Miller points to a June 2017 article in the science journal Nature Ecology and Evolution, which claims seismic surveys cause significant mortality to zooplankton populations. Global marine systems depend on these tiny organisms for nutrition. According to the research, experimental air gun signal exposure decreased zooplankton abundance and caused a two- to threefold increase in dead adult and larval zooplankton.
In science-speak, that's a lot. An overview of the study concludes: "There is a significant and unacknowledged potential for ocean ecosystem function and productivity to be negatively impacted by present seismic technology."
Congress could intervene to stop the testing, as could President Trump, though neither of those options seems likely. Activists are eyeing the courts instead.
"We have to review these permits and figure out what the next step is going to be," says Catherine Wannamaker, senior attorney at the Southern Environmental Law Center. "We always look at these things with an eye toward whether there's litigation that is necessary. So I think we're in the phase now of evaluating whether that's the tool in the toolbox that we need to use to stop this."

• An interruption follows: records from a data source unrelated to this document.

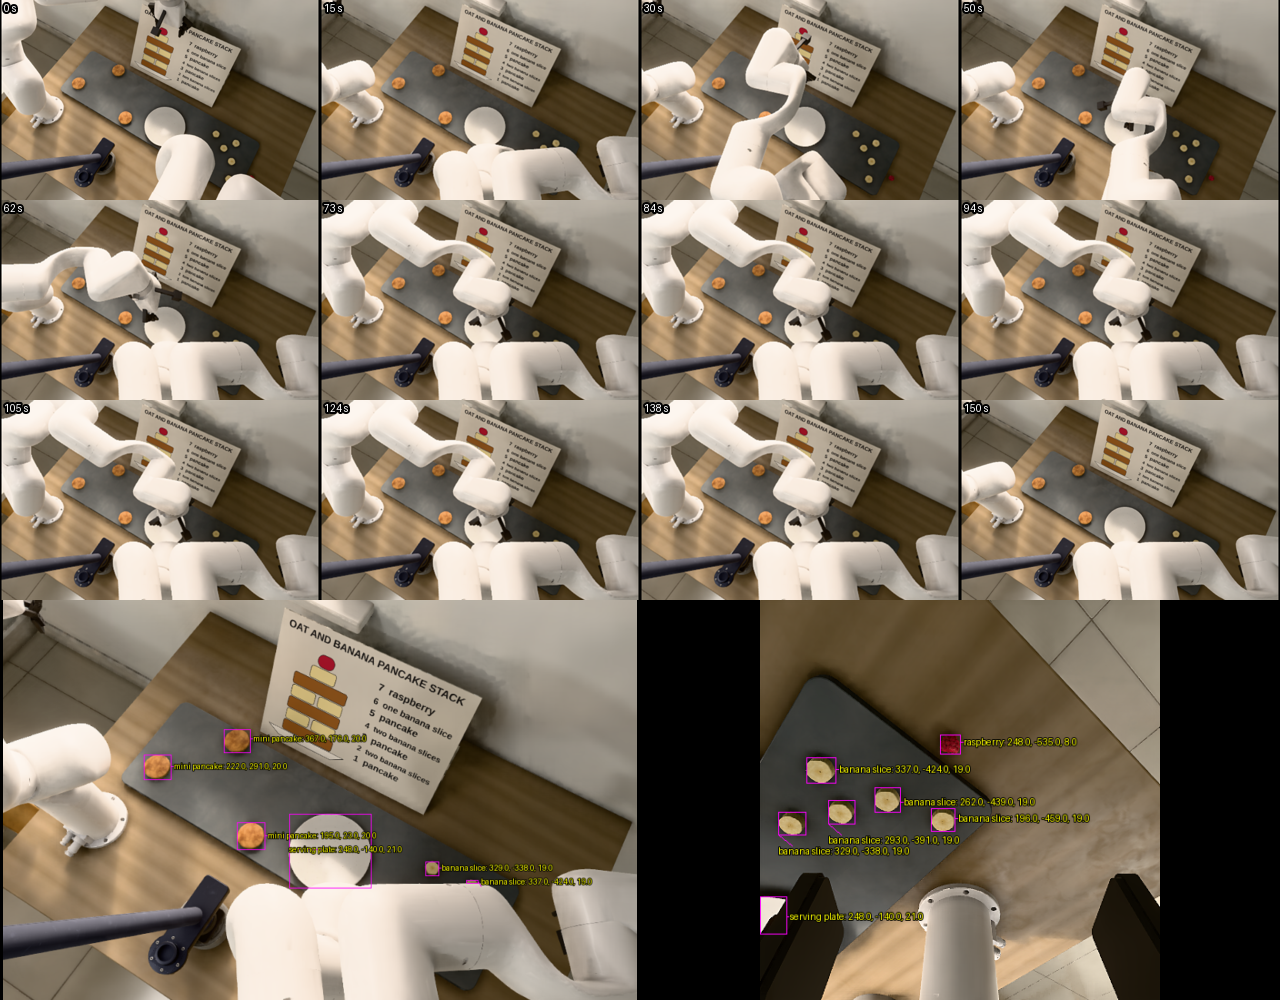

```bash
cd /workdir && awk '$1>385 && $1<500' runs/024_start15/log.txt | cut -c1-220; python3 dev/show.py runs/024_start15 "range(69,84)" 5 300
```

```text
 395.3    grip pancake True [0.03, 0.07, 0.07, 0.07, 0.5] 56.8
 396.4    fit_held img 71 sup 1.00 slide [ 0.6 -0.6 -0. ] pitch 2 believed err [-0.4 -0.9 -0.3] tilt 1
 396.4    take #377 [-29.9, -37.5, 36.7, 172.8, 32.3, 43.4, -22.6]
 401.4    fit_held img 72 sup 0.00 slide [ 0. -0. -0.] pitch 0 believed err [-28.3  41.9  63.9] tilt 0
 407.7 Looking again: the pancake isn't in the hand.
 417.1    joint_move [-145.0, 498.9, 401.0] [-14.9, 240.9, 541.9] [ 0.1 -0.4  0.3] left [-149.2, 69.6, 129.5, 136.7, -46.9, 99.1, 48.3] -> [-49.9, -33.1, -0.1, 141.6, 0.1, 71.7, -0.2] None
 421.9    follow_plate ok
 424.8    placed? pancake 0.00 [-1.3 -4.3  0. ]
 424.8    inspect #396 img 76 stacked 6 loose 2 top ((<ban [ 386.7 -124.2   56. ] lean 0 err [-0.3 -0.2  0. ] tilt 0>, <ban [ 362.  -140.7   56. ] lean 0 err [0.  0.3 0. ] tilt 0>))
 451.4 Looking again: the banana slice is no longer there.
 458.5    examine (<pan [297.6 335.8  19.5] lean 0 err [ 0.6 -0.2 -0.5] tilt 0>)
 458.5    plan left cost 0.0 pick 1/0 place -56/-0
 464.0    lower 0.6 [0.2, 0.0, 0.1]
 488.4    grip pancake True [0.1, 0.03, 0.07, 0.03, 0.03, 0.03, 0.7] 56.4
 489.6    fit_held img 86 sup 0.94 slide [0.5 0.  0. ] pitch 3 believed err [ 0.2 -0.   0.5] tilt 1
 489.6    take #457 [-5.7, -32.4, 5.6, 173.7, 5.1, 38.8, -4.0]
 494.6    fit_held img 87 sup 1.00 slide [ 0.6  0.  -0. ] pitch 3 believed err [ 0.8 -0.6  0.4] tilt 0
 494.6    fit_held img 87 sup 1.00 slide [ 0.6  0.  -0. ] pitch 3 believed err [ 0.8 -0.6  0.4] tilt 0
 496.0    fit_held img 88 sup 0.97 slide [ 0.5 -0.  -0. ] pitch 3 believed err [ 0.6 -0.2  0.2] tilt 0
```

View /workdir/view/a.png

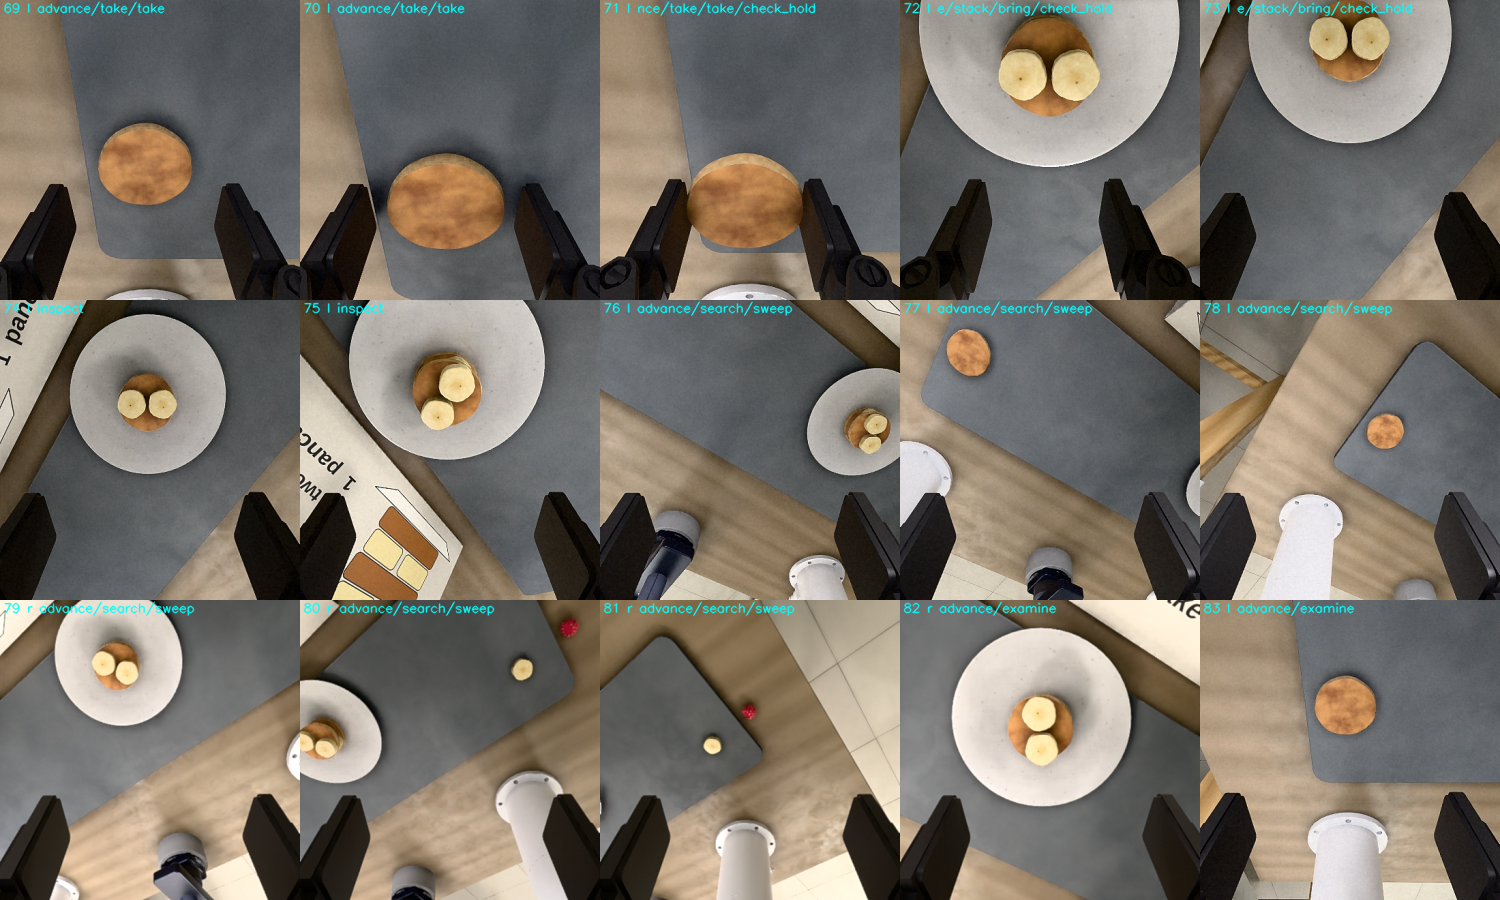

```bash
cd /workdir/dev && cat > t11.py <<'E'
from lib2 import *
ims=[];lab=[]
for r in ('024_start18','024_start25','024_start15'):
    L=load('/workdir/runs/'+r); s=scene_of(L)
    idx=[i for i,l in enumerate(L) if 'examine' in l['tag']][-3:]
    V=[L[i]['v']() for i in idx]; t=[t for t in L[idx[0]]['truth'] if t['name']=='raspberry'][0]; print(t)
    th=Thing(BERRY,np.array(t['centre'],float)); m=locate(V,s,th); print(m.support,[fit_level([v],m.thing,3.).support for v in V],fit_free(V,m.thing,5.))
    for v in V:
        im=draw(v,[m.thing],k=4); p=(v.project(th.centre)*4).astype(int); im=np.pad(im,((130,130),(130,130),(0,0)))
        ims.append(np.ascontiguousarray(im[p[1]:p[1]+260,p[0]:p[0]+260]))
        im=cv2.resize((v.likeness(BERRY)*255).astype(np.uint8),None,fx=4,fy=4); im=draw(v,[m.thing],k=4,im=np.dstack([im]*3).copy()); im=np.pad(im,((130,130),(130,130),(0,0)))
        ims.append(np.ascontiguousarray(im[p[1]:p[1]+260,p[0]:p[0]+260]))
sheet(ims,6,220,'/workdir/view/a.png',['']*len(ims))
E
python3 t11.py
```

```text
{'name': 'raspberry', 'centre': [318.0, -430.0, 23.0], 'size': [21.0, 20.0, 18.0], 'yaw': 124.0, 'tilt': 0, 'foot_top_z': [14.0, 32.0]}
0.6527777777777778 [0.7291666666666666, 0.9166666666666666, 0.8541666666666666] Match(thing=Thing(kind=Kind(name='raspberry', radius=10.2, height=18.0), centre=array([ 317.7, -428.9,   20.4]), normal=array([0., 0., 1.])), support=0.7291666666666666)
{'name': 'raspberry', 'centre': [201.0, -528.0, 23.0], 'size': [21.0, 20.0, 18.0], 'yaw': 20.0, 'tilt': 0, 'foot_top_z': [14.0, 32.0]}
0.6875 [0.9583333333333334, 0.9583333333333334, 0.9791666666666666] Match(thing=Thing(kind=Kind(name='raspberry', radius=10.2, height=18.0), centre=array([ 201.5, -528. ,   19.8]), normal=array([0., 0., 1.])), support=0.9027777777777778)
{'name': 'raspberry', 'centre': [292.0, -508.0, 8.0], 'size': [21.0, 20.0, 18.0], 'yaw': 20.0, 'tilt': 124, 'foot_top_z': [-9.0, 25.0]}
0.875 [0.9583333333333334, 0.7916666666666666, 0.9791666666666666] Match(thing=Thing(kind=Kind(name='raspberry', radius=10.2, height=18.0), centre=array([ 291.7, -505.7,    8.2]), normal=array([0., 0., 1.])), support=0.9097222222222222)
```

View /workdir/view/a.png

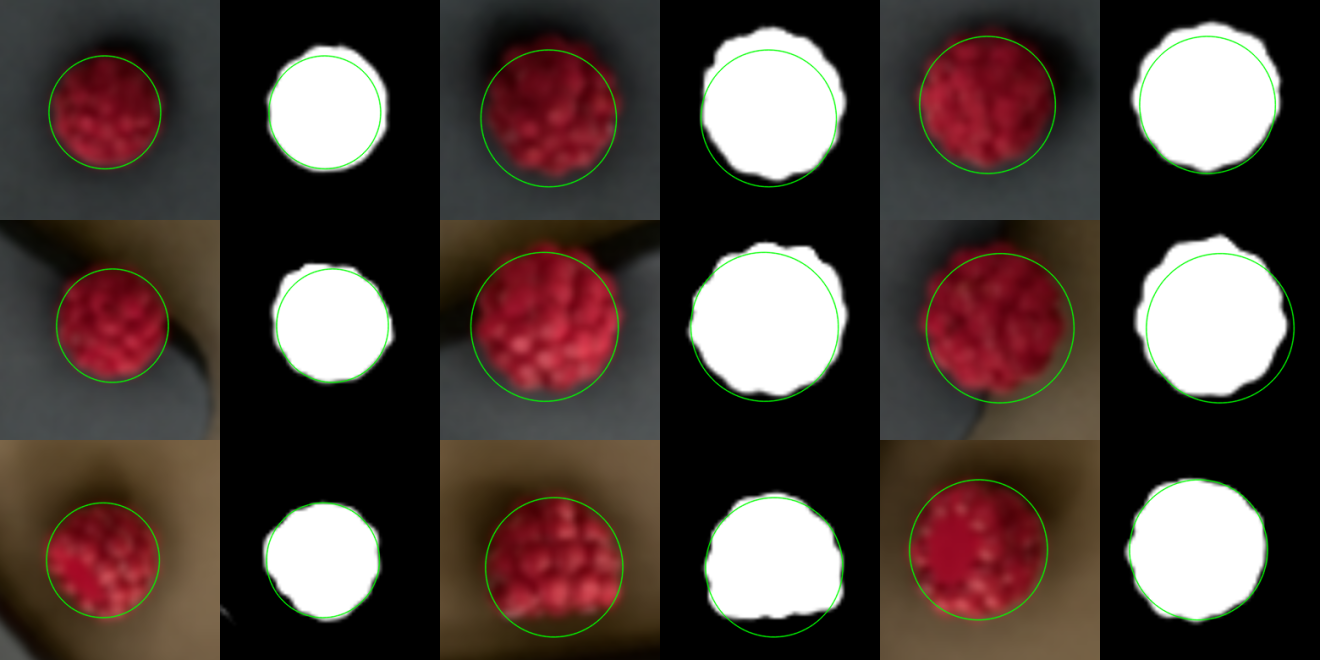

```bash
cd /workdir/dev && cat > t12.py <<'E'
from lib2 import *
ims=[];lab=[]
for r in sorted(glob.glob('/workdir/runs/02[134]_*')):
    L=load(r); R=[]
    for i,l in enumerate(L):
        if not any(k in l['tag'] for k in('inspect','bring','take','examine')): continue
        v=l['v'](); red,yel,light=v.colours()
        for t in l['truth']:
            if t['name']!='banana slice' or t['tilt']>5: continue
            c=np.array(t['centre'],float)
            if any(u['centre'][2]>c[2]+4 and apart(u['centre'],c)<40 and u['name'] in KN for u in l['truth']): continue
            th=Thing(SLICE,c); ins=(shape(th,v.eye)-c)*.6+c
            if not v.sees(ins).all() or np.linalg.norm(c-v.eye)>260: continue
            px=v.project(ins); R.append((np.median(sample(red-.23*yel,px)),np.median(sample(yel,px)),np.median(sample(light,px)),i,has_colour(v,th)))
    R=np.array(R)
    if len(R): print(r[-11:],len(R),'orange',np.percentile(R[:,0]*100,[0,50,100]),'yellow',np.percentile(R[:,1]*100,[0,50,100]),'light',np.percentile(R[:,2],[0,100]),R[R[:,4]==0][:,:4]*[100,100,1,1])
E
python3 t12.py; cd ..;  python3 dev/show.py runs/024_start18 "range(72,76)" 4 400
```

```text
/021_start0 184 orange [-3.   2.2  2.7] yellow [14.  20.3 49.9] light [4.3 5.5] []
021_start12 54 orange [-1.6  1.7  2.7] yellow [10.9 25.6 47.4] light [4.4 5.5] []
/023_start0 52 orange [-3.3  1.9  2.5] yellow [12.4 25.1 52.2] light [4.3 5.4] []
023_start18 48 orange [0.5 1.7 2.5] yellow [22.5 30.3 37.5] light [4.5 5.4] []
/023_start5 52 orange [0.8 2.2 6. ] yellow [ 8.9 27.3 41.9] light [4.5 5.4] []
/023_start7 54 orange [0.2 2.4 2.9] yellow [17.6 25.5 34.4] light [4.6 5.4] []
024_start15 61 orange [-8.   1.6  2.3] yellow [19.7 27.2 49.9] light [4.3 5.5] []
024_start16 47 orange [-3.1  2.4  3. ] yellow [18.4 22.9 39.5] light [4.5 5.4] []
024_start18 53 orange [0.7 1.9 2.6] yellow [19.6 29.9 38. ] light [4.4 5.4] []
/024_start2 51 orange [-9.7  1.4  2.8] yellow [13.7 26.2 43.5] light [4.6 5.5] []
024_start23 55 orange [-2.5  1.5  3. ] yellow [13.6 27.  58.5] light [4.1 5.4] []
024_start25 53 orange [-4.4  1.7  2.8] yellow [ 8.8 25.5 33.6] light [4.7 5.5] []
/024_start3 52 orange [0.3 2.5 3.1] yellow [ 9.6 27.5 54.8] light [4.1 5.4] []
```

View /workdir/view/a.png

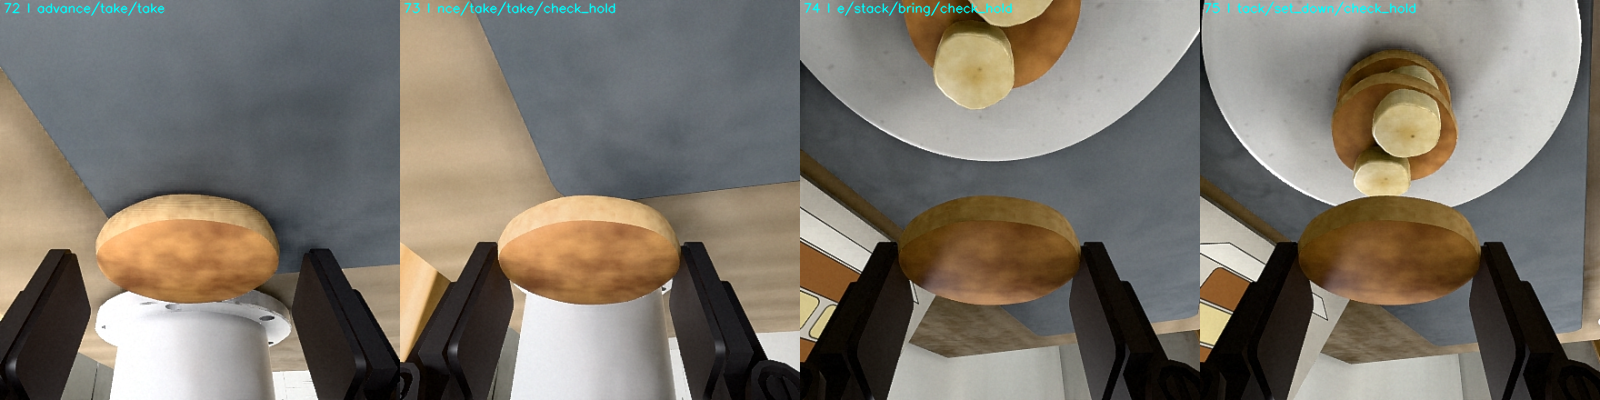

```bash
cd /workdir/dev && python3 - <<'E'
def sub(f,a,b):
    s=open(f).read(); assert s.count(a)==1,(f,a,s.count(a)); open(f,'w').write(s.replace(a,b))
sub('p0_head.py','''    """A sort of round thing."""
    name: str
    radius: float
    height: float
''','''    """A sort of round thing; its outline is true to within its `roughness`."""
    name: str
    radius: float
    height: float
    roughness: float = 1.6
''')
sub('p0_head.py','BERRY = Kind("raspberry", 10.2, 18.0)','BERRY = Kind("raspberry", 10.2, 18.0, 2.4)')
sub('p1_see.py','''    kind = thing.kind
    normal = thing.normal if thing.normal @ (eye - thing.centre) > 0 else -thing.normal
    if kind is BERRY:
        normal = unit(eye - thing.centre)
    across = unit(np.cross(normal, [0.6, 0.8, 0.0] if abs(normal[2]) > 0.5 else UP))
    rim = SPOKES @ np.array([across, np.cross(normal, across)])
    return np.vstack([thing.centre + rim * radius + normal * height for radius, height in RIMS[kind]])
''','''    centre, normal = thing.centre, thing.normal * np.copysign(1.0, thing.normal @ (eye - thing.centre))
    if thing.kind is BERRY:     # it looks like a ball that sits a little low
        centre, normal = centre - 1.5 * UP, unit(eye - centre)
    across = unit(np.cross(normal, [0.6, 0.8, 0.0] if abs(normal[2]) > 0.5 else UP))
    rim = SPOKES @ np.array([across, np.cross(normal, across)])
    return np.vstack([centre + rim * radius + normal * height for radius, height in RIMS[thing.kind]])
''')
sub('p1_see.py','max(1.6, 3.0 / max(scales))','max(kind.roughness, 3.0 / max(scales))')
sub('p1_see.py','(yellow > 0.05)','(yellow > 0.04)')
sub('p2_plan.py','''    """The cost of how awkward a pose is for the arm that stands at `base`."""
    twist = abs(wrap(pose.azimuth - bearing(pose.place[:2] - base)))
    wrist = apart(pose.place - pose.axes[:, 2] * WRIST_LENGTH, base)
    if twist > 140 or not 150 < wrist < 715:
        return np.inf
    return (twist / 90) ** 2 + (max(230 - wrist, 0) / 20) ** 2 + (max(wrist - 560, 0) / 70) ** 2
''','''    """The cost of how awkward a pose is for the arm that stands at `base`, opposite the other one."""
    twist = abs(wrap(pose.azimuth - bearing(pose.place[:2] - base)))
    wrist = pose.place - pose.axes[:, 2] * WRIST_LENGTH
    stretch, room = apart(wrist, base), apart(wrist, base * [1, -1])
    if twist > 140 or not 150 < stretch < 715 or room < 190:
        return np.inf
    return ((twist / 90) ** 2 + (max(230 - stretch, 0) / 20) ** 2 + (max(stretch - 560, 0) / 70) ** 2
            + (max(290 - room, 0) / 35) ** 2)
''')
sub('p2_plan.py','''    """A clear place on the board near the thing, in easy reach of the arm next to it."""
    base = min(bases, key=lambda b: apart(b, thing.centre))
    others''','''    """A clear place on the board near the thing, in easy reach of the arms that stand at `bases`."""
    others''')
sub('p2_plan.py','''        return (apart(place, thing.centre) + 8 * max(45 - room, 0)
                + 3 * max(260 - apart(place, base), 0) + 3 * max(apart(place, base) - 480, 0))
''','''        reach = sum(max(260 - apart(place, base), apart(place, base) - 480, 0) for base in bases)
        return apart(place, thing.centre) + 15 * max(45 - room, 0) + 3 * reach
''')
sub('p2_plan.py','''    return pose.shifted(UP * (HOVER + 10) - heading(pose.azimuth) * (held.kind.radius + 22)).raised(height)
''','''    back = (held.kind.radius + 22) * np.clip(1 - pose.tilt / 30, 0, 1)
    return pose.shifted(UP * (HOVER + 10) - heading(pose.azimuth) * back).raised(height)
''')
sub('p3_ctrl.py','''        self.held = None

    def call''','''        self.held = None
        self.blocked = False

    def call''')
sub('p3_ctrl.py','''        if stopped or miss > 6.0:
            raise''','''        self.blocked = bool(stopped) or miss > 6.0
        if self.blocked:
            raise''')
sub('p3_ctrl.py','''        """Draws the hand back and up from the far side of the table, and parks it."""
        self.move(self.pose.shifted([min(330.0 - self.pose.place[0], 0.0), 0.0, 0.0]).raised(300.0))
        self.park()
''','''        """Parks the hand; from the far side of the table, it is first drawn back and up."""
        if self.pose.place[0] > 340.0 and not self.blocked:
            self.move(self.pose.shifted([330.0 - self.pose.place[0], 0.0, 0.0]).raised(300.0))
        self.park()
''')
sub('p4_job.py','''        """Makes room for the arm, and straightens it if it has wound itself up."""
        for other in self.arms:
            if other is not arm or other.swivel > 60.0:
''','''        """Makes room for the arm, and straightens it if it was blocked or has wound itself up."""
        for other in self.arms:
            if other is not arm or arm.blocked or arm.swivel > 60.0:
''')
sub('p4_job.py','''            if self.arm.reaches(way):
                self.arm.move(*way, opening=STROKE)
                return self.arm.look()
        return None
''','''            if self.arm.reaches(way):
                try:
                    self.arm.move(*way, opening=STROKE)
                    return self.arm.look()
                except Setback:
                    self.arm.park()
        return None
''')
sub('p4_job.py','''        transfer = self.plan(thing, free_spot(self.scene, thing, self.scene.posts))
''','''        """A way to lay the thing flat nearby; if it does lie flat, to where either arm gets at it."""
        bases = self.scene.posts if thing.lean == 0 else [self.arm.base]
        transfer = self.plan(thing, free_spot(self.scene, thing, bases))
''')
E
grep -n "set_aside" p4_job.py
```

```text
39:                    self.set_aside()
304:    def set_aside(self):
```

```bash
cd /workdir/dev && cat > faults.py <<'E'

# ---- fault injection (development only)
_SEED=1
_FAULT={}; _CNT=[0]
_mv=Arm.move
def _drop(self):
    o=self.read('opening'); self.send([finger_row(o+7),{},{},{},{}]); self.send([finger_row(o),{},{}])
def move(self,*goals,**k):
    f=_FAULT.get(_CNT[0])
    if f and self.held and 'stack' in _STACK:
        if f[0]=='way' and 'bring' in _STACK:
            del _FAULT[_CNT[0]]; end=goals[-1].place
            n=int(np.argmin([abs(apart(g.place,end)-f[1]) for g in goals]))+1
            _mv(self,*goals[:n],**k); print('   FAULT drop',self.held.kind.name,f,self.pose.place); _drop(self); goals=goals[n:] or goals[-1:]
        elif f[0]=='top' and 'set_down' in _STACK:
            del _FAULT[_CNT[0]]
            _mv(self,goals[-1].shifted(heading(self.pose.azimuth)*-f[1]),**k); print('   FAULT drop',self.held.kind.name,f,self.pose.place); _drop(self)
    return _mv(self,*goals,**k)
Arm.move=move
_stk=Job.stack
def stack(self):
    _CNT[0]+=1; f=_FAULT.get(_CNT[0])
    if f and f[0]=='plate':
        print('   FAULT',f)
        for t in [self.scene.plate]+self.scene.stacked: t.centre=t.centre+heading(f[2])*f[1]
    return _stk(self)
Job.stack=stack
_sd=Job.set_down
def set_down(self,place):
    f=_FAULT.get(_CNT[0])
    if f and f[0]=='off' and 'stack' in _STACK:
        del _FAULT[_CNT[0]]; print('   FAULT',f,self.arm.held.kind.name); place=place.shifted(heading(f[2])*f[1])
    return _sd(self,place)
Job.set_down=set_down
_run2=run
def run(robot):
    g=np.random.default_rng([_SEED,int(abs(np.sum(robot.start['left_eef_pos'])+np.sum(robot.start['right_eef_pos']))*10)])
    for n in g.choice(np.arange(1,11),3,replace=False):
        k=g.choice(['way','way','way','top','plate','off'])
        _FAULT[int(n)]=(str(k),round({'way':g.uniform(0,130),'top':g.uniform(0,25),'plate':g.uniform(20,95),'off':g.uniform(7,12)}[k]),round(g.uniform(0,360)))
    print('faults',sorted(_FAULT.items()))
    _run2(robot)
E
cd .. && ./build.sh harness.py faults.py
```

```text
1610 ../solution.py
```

Another tool might be something like Amendment 9, which Florida voters passed last month to protect state waters from drilling. But state waters only extend out three nautical miles. Outside that, the feds have control.
And, as Miller acknowledges, the U.S. oil and gas industry has considerable sway with the current administration and the Republicans in Congress.
Miller describes the situation as one in which the oil and petroleum industry is always waiting for a way in which they're allowed to exploit the ocean for profit, "regardless of the environmental devastation that may come along with it."
But it's a game that environmentalists are familiar with, Miller says. "We continually play this game of Whack-a-Mole with offshore drilling, and every single time you see coastal communities having to fight this fight all over again."